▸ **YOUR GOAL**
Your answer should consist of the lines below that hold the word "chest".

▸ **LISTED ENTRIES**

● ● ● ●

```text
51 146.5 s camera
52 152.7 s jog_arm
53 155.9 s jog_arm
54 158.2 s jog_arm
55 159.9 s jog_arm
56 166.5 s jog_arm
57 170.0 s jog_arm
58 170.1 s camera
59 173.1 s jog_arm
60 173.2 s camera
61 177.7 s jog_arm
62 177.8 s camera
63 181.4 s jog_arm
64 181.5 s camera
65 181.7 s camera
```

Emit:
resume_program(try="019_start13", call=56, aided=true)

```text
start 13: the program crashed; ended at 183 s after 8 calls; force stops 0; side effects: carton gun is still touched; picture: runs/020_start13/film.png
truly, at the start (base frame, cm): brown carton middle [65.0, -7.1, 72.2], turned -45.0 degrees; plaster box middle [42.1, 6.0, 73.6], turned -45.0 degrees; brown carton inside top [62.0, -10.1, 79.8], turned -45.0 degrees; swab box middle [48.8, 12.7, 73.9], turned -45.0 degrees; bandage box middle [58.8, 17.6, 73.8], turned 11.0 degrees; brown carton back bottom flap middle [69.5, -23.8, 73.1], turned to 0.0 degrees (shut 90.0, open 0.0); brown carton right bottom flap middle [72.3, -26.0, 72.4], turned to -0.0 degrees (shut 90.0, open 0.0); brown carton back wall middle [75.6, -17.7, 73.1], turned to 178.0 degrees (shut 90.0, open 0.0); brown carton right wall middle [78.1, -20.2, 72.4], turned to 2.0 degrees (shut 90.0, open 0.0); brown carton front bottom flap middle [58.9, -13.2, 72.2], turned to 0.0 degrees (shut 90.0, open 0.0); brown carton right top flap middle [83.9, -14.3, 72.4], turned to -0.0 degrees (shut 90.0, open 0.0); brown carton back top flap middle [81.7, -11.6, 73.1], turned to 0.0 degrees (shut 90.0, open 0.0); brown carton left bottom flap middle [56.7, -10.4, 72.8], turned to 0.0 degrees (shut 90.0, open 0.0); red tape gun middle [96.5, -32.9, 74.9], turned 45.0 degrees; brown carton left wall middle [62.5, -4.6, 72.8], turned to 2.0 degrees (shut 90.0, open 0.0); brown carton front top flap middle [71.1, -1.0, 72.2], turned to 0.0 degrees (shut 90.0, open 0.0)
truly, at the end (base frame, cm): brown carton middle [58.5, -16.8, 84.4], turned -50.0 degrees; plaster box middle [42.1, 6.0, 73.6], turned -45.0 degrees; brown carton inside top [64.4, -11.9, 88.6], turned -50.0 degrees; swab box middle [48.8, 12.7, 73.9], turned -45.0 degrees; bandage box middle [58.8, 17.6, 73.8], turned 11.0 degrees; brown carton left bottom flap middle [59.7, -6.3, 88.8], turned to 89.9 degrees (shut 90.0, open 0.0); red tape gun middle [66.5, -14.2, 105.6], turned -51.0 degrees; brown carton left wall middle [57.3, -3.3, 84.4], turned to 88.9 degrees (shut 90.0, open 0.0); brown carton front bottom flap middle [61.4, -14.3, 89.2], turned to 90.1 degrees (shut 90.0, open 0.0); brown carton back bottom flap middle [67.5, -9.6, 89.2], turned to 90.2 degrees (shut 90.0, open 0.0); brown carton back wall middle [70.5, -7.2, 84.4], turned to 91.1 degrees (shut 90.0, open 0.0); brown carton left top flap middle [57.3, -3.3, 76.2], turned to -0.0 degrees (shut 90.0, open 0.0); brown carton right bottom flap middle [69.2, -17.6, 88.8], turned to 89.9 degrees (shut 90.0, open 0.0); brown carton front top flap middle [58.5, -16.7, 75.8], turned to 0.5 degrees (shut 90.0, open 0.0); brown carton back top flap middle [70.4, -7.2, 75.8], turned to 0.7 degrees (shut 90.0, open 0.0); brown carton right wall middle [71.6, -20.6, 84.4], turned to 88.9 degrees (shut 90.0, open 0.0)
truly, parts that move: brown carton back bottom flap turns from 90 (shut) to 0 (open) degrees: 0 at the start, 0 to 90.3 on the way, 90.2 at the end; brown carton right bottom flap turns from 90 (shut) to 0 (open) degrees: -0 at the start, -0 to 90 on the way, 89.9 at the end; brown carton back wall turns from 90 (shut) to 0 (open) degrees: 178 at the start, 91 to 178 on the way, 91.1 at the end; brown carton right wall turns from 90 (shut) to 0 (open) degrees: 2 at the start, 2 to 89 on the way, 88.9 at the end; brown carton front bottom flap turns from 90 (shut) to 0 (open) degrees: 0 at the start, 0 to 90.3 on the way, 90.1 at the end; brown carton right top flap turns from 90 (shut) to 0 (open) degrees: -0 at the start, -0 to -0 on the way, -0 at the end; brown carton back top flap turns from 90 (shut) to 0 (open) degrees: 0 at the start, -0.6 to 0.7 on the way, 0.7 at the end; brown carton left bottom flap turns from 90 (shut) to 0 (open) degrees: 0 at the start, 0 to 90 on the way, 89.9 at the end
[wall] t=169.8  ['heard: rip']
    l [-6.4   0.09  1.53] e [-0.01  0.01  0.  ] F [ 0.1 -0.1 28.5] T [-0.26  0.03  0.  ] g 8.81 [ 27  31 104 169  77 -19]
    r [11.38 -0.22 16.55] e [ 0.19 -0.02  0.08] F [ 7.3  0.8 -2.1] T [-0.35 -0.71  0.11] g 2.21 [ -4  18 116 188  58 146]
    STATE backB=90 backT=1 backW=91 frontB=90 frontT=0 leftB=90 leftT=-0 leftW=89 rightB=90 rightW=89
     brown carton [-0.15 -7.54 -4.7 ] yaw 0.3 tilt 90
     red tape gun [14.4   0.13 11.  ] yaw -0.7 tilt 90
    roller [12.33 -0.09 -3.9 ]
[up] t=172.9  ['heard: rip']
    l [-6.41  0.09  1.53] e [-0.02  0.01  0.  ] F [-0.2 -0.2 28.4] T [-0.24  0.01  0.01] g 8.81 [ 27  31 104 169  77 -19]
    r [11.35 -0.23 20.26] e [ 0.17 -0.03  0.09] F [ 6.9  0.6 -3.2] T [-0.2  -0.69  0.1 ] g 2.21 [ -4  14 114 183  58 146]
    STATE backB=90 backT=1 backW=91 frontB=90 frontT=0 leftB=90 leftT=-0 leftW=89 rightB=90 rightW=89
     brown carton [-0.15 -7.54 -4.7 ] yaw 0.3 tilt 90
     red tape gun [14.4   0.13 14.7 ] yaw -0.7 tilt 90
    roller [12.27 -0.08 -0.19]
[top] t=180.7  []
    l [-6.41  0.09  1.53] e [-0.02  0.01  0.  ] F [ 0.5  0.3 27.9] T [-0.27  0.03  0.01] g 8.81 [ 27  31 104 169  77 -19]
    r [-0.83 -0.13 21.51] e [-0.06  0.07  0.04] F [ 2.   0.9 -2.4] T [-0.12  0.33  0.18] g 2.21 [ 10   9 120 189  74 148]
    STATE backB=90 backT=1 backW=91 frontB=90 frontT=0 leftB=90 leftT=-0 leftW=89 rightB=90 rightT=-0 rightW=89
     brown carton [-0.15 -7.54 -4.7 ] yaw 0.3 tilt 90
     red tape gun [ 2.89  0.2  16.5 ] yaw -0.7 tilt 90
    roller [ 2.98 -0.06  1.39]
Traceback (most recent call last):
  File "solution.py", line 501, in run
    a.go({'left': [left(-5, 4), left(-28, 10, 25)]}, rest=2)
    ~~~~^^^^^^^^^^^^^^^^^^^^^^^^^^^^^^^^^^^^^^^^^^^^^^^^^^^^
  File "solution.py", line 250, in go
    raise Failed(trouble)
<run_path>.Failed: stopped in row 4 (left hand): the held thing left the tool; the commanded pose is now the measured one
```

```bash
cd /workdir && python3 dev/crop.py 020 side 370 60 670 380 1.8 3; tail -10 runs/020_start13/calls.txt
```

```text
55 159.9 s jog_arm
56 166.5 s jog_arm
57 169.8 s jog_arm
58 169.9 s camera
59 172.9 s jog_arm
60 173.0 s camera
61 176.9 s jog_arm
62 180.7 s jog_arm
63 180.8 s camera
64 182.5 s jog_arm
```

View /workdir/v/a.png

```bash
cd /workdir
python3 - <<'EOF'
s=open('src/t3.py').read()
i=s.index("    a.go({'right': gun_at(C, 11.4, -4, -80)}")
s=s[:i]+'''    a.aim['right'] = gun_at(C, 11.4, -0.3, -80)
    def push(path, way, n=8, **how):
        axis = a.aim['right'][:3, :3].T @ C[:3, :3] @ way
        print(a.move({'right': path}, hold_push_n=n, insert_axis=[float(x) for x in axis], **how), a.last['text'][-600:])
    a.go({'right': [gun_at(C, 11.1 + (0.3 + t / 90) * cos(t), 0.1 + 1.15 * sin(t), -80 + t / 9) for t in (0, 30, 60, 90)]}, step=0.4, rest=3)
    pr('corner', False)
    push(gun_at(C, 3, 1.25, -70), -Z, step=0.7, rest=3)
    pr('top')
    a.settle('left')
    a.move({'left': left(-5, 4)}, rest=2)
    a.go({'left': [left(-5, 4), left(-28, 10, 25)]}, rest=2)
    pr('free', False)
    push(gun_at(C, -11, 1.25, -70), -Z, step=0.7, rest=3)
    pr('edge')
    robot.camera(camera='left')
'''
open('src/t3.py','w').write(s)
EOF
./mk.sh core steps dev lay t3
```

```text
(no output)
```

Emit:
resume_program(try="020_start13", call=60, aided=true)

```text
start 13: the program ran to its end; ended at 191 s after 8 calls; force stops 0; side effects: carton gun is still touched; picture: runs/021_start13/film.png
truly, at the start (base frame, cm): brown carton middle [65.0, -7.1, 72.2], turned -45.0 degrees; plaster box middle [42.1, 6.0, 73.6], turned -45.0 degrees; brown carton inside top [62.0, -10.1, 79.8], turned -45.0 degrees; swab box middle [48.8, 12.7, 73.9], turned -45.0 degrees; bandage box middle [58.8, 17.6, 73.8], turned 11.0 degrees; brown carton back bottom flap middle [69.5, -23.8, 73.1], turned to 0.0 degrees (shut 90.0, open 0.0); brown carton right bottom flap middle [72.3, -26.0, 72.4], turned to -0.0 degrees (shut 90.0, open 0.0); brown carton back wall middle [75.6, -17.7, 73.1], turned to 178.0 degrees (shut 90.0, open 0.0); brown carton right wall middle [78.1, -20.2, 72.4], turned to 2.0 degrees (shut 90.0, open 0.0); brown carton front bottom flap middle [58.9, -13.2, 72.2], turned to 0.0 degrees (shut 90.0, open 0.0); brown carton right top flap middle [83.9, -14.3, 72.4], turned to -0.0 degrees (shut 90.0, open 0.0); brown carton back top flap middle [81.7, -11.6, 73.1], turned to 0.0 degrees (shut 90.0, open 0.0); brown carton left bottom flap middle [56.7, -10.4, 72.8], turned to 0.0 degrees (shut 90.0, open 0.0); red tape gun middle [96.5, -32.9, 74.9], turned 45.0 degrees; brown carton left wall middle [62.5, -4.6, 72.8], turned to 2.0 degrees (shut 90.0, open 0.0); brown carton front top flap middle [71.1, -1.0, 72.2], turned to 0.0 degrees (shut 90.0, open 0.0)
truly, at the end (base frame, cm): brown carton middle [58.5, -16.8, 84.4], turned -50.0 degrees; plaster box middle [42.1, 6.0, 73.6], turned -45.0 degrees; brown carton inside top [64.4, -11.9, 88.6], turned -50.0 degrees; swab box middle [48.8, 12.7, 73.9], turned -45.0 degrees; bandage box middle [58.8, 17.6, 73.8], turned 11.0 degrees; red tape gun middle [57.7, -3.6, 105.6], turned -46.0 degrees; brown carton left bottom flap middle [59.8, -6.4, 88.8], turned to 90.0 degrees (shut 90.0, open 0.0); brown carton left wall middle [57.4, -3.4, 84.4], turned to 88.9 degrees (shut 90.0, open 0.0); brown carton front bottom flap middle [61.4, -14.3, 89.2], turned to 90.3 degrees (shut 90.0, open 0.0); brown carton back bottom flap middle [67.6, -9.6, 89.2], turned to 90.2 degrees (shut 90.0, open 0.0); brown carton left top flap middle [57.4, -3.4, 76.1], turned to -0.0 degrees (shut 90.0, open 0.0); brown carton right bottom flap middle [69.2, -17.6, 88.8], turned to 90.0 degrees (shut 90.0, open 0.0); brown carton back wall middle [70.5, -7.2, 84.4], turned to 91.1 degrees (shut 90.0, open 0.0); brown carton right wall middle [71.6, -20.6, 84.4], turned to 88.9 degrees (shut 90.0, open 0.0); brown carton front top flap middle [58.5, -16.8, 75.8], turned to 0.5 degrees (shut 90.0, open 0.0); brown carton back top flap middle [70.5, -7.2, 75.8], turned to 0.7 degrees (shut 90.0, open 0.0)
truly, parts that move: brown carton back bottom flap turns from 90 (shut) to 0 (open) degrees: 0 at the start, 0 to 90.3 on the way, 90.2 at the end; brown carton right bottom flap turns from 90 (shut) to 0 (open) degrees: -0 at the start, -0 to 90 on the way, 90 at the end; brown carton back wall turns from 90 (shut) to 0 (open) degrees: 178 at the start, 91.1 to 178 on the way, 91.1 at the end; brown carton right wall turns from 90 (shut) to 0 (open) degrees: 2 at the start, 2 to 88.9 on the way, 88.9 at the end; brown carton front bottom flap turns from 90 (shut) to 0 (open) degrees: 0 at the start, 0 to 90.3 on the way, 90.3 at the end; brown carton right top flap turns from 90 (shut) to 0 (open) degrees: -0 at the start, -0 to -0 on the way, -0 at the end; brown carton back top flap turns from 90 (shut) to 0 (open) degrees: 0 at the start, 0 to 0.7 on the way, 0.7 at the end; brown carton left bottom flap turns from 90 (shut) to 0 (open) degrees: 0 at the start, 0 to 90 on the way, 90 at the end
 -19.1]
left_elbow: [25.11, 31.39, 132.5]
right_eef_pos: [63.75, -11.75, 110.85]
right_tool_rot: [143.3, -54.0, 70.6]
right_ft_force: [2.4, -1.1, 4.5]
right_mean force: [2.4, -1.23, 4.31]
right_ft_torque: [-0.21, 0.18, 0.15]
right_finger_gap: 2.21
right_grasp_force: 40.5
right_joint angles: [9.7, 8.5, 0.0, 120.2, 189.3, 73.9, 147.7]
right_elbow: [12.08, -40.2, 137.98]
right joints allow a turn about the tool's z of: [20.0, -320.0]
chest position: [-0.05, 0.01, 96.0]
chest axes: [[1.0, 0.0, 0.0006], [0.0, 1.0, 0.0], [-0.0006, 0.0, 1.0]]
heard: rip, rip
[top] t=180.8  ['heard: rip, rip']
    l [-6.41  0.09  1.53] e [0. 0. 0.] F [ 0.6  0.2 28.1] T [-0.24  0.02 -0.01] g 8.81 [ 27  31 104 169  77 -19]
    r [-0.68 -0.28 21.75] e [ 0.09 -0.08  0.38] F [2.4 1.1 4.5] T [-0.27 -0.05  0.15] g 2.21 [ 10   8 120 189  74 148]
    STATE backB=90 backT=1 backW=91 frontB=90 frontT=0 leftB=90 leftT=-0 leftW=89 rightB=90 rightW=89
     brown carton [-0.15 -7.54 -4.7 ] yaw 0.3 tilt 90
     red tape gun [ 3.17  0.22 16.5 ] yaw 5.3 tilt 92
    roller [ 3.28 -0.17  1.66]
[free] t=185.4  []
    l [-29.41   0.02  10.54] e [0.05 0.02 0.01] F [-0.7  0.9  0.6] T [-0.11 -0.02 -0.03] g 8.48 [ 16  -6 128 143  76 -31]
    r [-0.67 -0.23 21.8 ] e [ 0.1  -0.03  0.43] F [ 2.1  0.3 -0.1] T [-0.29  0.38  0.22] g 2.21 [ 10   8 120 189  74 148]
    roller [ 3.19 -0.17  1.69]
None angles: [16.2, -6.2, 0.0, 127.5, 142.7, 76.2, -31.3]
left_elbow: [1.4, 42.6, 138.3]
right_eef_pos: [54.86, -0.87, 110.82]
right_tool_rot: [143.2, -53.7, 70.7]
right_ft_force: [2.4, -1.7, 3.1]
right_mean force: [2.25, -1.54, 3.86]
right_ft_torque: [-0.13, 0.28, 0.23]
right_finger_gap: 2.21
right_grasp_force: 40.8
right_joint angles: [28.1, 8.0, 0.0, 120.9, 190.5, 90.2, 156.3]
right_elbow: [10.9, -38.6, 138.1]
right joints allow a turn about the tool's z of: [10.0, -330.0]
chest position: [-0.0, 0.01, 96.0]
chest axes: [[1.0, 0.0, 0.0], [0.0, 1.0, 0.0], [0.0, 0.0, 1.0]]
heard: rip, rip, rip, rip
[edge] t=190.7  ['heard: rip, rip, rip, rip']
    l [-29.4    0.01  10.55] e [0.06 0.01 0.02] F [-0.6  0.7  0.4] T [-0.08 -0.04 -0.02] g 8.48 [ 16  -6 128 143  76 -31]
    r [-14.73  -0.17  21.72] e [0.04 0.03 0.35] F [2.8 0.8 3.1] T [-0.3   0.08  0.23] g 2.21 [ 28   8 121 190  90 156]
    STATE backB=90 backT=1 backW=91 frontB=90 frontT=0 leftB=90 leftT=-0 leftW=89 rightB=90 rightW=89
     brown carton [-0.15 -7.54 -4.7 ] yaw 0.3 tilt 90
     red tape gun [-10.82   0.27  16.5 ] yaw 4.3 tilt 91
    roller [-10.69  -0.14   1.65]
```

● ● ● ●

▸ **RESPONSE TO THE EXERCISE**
chest position: [-0.05, 0.01, 96.0]
chest axes: [[1.0, 0.0, 0.0006], [0.0, 1.0, 0.0], [-0.0006, 0.0, 1.0]]
chest position: [-0.0, 0.01, 96.0]
chest axes: [[1.0, 0.0, 0.0], [0.0, 1.0, 0.0], [0.0, 0.0, 1.0]]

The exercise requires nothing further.